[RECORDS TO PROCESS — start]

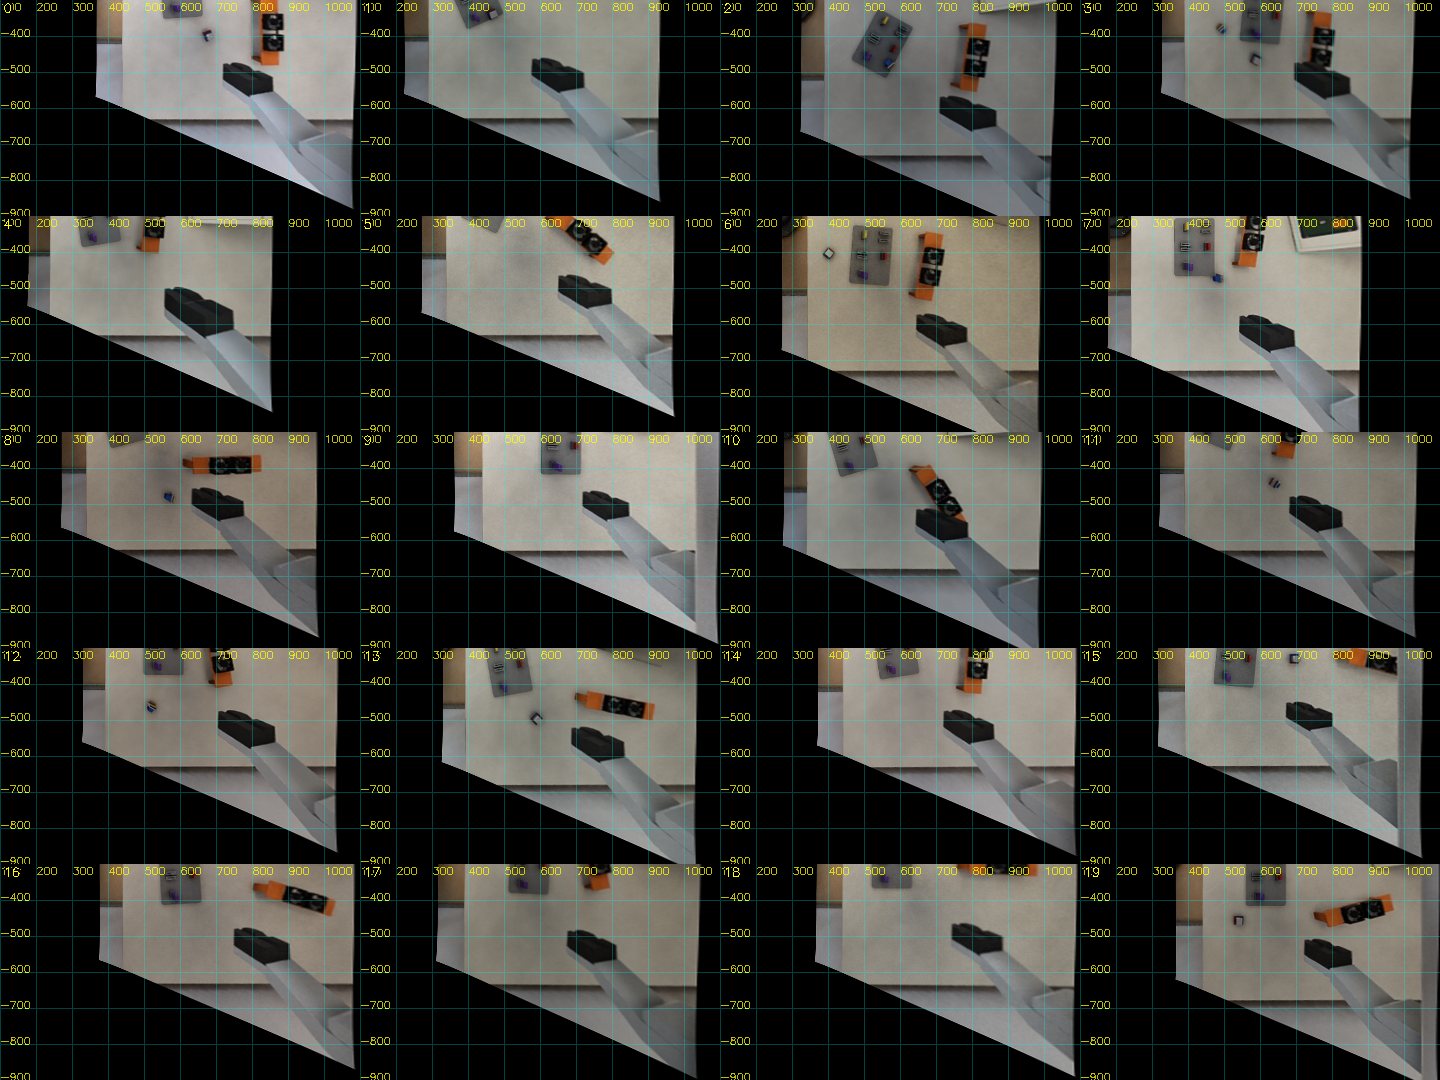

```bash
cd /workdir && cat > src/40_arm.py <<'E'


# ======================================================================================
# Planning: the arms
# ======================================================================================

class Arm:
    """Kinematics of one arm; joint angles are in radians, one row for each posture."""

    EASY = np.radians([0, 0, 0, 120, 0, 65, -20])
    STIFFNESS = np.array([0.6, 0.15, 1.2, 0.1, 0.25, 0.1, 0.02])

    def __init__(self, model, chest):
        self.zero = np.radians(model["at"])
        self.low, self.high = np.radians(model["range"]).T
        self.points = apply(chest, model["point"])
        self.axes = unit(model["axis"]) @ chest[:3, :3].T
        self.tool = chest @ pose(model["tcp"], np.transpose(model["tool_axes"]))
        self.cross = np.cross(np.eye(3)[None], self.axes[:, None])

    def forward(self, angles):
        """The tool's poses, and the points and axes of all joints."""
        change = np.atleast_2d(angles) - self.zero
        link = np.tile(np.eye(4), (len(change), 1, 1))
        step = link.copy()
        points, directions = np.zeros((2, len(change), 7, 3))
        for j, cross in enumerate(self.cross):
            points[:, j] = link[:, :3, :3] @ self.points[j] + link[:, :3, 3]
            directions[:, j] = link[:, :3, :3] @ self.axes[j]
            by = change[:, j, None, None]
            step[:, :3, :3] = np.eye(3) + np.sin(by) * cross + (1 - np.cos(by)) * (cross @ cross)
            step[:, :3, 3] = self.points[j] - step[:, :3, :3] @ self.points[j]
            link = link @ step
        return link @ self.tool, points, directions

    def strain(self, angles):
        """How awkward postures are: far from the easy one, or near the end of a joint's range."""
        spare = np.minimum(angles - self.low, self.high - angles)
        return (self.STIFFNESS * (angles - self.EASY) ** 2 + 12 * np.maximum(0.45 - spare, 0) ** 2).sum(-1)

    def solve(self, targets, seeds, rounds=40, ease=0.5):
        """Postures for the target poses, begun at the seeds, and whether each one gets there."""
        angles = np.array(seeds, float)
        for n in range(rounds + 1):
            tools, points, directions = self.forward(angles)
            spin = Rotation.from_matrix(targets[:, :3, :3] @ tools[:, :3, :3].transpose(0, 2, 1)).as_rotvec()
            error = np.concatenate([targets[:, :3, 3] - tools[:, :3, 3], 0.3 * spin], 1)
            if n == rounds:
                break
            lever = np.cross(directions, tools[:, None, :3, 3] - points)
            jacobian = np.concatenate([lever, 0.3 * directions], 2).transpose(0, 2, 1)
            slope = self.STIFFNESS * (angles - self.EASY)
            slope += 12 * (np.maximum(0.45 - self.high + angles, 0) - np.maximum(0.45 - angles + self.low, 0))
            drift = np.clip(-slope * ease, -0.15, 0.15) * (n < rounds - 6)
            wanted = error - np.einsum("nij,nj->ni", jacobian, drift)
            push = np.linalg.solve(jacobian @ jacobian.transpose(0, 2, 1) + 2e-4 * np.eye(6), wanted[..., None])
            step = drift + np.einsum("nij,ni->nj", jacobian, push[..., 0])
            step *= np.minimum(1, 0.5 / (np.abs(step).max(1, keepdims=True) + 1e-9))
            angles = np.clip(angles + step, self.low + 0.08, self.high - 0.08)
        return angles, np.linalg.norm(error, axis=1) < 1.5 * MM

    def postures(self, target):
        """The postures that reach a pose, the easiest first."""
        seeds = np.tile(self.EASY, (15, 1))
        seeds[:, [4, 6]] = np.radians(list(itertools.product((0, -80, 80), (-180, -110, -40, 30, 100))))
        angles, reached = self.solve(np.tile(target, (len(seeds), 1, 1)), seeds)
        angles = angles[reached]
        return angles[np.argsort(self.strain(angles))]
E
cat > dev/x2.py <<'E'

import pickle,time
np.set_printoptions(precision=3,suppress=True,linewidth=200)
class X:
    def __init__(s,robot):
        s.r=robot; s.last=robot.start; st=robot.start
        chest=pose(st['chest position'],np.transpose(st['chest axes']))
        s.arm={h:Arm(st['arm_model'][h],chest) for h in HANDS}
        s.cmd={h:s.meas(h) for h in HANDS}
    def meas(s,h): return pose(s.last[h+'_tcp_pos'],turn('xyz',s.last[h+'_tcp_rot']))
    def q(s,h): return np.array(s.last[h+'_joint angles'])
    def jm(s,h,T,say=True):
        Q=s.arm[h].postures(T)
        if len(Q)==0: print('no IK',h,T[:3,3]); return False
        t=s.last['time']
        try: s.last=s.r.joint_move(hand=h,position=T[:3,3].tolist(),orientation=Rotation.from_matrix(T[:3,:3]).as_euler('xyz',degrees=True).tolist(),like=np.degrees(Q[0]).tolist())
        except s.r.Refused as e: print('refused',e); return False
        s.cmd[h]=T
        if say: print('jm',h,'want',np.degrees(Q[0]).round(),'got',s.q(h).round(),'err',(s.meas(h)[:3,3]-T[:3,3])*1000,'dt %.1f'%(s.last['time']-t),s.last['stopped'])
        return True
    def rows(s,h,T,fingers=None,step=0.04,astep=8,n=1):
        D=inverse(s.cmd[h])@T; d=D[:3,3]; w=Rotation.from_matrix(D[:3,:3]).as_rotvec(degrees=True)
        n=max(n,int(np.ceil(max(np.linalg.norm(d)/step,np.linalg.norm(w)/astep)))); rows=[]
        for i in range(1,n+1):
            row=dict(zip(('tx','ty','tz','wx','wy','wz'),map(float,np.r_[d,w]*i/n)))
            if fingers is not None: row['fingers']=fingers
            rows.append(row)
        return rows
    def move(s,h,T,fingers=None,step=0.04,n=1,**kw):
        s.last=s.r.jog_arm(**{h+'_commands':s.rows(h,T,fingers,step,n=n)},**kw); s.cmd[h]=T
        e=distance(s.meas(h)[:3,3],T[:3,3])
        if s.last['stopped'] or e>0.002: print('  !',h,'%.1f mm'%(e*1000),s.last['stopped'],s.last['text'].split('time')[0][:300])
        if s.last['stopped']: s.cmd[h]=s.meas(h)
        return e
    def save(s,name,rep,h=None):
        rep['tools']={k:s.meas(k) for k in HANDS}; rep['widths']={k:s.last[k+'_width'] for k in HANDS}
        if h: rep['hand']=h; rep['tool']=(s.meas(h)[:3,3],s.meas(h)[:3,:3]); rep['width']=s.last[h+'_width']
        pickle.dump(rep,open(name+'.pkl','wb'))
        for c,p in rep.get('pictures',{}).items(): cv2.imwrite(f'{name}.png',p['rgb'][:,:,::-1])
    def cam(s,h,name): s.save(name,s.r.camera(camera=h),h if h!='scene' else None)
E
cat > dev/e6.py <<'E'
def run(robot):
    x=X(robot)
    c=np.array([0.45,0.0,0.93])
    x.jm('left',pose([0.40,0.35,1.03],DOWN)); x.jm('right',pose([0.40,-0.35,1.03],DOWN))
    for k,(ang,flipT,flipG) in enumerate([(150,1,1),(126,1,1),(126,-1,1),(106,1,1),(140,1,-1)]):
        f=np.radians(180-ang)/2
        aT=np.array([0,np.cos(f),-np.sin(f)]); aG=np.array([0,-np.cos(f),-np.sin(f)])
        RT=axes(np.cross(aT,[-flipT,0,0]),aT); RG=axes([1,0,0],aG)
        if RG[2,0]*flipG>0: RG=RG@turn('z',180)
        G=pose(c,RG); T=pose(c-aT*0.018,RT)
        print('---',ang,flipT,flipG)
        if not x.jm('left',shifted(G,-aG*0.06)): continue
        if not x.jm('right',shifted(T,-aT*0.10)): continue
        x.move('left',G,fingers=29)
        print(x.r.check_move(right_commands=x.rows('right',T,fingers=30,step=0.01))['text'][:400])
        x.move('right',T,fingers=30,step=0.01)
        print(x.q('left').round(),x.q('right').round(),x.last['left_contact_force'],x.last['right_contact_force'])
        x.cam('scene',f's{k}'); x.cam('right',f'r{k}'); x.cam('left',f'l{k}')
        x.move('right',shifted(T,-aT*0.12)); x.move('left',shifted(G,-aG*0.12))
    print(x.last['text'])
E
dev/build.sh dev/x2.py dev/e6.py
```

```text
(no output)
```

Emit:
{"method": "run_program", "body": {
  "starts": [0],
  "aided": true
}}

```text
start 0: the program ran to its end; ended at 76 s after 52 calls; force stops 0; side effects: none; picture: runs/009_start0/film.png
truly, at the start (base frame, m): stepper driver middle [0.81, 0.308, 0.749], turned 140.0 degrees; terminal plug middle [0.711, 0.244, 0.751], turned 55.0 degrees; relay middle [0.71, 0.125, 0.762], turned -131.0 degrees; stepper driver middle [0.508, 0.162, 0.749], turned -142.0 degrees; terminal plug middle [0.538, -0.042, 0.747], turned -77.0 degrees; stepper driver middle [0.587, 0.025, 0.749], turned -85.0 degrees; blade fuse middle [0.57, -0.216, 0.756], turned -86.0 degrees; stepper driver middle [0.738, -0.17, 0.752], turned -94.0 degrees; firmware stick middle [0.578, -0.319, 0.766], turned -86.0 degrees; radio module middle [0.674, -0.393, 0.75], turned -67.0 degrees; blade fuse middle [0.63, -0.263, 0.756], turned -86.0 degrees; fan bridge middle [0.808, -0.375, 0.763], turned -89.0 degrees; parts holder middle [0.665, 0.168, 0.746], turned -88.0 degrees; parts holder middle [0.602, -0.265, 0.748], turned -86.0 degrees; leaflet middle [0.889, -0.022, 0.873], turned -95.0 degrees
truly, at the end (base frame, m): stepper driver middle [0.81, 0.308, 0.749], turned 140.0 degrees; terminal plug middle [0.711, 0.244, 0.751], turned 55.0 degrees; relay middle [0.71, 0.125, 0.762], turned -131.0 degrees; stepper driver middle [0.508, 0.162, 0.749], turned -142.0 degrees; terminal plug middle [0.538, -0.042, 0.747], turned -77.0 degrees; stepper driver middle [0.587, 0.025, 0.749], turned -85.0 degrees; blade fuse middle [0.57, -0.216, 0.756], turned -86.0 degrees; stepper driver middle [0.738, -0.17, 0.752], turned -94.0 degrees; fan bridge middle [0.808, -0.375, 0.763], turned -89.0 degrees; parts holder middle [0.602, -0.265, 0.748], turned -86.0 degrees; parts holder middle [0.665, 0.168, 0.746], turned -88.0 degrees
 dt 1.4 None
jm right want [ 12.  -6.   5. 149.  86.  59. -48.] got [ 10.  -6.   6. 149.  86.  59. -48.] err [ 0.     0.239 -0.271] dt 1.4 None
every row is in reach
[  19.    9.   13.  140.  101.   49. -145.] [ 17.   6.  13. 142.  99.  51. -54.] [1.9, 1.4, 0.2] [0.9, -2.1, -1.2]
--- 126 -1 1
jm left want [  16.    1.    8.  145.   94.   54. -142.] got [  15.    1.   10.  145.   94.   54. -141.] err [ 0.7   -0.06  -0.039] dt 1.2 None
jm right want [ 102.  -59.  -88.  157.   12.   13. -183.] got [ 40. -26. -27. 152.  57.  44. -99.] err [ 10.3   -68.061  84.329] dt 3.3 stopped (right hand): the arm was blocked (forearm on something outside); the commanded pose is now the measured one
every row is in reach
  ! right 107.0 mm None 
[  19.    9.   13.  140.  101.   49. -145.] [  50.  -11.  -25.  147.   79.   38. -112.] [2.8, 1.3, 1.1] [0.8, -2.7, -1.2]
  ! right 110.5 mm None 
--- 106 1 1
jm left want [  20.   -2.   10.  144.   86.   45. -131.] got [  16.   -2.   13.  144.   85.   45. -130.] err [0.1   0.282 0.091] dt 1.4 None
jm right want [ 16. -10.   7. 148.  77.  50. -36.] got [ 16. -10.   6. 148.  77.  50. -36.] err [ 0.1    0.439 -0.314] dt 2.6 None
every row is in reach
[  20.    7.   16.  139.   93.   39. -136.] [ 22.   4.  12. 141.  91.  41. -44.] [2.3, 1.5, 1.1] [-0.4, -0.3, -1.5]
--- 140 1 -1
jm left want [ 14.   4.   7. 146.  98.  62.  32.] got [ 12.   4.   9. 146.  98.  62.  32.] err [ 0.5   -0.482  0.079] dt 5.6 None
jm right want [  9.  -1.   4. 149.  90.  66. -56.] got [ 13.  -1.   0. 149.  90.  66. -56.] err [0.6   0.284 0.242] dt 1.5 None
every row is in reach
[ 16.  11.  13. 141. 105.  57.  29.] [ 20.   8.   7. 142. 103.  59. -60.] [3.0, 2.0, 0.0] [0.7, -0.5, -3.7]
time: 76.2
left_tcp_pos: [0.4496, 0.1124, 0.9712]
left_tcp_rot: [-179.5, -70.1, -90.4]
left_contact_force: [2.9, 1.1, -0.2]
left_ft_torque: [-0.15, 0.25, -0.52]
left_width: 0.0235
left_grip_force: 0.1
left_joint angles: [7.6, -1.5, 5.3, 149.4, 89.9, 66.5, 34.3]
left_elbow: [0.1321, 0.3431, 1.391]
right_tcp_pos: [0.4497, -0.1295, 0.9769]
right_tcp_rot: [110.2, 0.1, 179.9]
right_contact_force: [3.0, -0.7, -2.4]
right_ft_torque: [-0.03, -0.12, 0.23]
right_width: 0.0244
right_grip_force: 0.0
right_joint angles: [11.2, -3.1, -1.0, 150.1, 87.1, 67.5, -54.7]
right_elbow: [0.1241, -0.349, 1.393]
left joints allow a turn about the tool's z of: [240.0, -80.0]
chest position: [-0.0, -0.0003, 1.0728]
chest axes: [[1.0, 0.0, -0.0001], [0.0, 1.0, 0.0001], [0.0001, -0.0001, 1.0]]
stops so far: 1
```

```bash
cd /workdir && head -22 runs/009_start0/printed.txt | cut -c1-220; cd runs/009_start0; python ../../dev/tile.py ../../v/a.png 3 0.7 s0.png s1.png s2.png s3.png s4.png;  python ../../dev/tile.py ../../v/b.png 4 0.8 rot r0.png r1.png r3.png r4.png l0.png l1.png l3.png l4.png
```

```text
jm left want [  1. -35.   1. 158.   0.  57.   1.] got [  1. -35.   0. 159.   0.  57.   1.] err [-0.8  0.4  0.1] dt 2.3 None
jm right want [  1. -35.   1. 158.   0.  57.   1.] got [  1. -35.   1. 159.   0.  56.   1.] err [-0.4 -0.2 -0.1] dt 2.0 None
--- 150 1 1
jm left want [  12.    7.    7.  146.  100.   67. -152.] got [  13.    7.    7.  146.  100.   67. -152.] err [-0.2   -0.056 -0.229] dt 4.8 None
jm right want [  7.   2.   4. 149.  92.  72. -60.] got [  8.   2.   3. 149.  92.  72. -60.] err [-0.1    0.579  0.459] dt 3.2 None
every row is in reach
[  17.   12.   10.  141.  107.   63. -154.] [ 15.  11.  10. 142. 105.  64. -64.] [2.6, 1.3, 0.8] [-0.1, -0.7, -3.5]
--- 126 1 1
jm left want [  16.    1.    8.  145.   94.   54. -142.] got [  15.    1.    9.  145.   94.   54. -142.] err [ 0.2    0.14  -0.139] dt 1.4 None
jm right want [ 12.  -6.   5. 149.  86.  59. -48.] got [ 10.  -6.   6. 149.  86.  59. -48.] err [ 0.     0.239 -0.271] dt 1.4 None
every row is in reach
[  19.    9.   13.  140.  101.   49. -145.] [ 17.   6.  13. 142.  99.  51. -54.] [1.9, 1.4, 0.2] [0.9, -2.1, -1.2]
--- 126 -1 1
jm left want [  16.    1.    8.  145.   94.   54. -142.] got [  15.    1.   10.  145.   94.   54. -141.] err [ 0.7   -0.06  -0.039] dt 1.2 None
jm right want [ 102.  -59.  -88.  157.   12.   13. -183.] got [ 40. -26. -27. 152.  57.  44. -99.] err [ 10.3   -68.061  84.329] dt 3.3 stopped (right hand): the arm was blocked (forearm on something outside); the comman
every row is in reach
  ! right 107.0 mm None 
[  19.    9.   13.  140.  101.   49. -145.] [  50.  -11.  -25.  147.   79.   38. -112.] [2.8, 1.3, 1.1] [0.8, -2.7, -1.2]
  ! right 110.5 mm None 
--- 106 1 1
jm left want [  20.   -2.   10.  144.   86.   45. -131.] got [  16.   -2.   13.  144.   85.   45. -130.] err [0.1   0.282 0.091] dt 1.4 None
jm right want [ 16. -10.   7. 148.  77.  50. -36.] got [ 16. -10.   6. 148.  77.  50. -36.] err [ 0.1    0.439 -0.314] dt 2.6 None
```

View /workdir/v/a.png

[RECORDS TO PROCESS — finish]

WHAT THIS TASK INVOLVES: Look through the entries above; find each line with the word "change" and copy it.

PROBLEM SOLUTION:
        change = np.atleast_2d(angles) - self.zero
        link = np.tile(np.eye(4), (len(change), 1, 1))
        points, directions = np.zeros((2, len(change), 7, 3))
            by = change[:, j, None, None]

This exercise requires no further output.